TAM = Total Addressable Market (the entire universe). SAM = Serviceable Addressable Market (the subset matching your ICP). SOM = Serviceable Obtainable Market (the subset you can realistically capture).
How do you calculate TAM?
Three methods: top-down (industry data → narrow to your segment), bottom-up (count actual accounts × deal value), or value theory (problem size × willingness to pay). Bottom-up is most defensible.
What's the difference between TAM and SAM?
TAM includes every potential customer. SAM filters to accounts that match your ICP, are in your serviceable geography, and meet data quality thresholds for contactability. SAM is always smaller than TAM.
How do you calculate SOM?
SOM = Sales Capacity × Data Coverage Rate × Win Rate × Average Deal Size. It's a bottoms-up operational calculation, not a percentage of SAM.

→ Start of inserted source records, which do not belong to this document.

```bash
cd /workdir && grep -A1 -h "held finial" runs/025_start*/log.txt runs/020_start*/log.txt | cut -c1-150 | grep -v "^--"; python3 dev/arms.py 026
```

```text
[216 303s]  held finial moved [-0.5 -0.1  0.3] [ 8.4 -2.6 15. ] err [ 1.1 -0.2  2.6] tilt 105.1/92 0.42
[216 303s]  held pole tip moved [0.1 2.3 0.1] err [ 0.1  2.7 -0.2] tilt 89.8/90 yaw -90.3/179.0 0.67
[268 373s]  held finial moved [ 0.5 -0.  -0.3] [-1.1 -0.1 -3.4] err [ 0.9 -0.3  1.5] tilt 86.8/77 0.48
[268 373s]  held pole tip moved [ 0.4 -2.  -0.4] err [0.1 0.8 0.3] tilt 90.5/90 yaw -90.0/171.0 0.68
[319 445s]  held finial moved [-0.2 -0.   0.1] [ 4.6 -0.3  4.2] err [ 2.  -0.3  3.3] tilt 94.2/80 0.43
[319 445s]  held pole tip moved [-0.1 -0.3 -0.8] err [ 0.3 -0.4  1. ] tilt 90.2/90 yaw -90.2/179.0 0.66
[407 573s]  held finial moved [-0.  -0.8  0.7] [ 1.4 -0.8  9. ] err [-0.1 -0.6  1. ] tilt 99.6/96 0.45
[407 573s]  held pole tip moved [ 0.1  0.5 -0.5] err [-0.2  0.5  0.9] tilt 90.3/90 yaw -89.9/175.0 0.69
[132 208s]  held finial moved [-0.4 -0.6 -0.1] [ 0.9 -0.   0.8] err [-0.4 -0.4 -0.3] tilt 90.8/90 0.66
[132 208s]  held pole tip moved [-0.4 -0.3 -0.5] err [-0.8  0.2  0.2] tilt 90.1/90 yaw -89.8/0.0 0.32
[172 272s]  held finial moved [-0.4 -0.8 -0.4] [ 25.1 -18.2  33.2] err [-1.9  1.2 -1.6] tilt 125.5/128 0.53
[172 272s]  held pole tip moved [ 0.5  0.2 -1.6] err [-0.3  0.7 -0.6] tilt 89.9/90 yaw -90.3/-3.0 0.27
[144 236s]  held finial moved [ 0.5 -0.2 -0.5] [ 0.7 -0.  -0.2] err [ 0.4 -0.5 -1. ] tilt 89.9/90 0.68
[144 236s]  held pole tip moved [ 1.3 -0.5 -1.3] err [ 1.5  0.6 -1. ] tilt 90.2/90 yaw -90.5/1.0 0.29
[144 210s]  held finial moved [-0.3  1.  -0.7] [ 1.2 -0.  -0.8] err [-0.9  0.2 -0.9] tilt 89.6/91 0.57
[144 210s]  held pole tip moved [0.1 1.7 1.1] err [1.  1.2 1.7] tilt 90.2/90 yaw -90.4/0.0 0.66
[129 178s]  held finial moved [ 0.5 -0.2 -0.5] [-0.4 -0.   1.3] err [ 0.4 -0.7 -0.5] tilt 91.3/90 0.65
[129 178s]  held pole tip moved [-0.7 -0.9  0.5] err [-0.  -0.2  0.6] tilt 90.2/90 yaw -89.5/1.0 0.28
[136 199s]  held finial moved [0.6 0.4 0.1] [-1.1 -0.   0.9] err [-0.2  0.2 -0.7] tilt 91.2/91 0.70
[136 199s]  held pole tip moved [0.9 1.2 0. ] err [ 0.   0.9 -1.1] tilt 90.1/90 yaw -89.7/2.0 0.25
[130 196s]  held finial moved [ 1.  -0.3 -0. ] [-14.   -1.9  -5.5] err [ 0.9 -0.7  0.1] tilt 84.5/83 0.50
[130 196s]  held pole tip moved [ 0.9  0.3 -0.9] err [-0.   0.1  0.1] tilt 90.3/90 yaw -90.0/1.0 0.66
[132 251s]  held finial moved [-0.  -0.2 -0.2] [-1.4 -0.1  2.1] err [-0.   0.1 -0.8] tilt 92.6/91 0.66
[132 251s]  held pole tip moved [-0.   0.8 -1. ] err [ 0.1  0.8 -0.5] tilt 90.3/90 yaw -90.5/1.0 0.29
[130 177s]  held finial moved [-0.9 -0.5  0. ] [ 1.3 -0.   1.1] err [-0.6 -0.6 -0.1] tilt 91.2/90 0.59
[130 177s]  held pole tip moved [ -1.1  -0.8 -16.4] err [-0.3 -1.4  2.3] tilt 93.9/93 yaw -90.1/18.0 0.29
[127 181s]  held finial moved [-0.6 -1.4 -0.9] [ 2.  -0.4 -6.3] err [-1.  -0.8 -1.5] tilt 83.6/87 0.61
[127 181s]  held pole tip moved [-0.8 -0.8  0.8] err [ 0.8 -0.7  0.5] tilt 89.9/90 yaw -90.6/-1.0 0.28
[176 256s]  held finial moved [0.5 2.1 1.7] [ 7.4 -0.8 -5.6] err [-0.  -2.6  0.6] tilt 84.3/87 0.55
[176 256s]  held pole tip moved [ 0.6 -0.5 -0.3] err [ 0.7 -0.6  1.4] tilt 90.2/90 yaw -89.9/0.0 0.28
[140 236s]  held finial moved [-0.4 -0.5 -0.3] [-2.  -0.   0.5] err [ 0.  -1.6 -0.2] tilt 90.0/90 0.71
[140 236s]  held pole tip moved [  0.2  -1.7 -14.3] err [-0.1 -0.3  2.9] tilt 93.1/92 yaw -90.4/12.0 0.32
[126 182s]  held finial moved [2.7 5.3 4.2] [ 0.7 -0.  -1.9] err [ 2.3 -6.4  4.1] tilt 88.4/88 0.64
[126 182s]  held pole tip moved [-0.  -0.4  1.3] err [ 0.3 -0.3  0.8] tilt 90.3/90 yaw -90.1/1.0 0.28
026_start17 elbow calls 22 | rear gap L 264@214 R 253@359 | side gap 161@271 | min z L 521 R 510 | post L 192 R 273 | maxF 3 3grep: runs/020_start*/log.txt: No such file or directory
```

How big should TAM be for a startup?
VCs typically look for $1B+ TAM to support venture-scale returns. But credible SAM and SOM matter more than a large TAM. A $500M TAM with a clear $50M SOM path is more investable than a $10B TAM with no credible capture plan.
TAM frames the opportunity. SAM defines the target. SOM drives the plan. The distance between them — shrunk by ICP filters, data quality cascades, and sales capacity constraints — is where honest GTM planning happens. Build from the bottom up, validate with real data, and recalculate quarterly.